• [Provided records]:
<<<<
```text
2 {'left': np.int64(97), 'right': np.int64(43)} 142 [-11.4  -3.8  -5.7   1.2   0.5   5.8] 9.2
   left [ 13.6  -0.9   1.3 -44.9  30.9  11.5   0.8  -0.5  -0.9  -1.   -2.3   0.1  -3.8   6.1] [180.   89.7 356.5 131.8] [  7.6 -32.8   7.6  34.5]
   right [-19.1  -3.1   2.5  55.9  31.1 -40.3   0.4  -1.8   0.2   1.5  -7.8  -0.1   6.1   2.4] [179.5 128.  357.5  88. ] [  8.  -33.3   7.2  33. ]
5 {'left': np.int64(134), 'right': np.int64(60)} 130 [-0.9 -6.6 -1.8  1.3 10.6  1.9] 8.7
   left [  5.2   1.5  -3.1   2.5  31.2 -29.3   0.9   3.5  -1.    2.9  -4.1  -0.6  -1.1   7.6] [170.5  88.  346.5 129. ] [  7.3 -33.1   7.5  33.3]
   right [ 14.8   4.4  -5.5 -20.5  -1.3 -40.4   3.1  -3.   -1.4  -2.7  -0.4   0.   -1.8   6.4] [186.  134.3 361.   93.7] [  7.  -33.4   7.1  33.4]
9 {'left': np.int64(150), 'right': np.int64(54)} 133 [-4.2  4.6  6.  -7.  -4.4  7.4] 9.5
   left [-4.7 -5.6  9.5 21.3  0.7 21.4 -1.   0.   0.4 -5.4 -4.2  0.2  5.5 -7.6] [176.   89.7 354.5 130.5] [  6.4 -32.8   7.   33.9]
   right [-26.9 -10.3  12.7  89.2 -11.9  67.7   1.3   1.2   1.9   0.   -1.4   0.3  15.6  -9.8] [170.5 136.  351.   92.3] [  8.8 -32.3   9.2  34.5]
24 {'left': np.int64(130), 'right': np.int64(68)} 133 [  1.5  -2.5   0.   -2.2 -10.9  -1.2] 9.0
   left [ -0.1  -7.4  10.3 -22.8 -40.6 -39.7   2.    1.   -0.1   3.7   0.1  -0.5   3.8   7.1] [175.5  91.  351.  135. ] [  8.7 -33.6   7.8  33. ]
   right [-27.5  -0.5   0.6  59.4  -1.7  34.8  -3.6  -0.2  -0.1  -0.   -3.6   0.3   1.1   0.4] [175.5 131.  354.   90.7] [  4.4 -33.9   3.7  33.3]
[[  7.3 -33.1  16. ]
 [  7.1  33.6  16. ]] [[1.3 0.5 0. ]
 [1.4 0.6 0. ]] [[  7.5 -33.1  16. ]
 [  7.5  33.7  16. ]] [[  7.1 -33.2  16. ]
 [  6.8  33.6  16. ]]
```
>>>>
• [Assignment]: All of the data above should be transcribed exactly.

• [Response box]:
```text
2 {'left': np.int64(97), 'right': np.int64(43)} 142 [-11.4  -3.8  -5.7   1.2   0.5   5.8] 9.2
   left [ 13.6  -0.9   1.3 -44.9  30.9  11.5   0.8  -0.5  -0.9  -1.   -2.3   0.1  -3.8   6.1] [180.   89.7 356.5 131.8] [  7.6 -32.8   7.6  34.5]
   right [-19.1  -3.1   2.5  55.9  31.1 -40.3   0.4  -1.8   0.2   1.5  -7.8  -0.1   6.1   2.4] [179.5 128.  357.5  88. ] [  8.  -33.3   7.2  33. ]
5 {'left': np.int64(134), 'right': np.int64(60)} 130 [-0.9 -6.6 -1.8  1.3 10.6  1.9] 8.7
   left [  5.2   1.5  -3.1   2.5  31.2 -29.3   0.9   3.5  -1.    2.9  -4.1  -0.6  -1.1   7.6] [170.5  88.  346.5 129. ] [  7.3 -33.1   7.5  33.3]
   right [ 14.8   4.4  -5.5 -20.5  -1.3 -40.4   3.1  -3.   -1.4  -2.7  -0.4   0.   -1.8   6.4] [186.  134.3 361.   93.7] [  7.  -33.4   7.1  33.4]
9 {'left': np.int64(150), 'right': np.int64(54)} 133 [-4.2  4.6  6.  -7.  -4.4  7.4] 9.5
   left [-4.7 -5.6  9.5 21.3  0.7 21.4 -1.   0.   0.4 -5.4 -4.2  0.2  5.5 -7.6] [176.   89.7 354.5 130.5] [  6.4 -32.8   7.   33.9]
   right [-26.9 -10.3  12.7  89.2 -11.9  67.7   1.3   1.2   1.9   0.   -1.4   0.3  15.6  -9.8] [170.5 136.  351.   92.3] [  8.8 -32.3   9.2  34.5]
24 {'left': np.int64(130), 'right': np.int64(68)} 133 [  1.5  -2.5   0.   -2.2 -10.9  -1.2] 9.0
   left [ -0.1  -7.4  10.3 -22.8 -40.6 -39.7   2.    1.   -0.1   3.7   0.1  -0.5   3.8   7.1] [175.5  91.  351.  135. ] [  8.7 -33.6   7.8  33. ]
   right [-27.5  -0.5   0.6  59.4  -1.7  34.8  -3.6  -0.2  -0.1  -0.   -3.6   0.3   1.1   0.4] [175.5 131.  354.   90.7] [  4.4 -33.9   3.7  33.3]
[[  7.3 -33.1  16. ]
 [  7.1  33.6  16. ]] [[1.3 0.5 0. ]
 [1.4 0.6 0. ]] [[  7.5 -33.1  16. ]
 [  7.5  33.7  16. ]] [[  7.1 -33.2  16. ]
 [  6.8  33.6  16. ]]
```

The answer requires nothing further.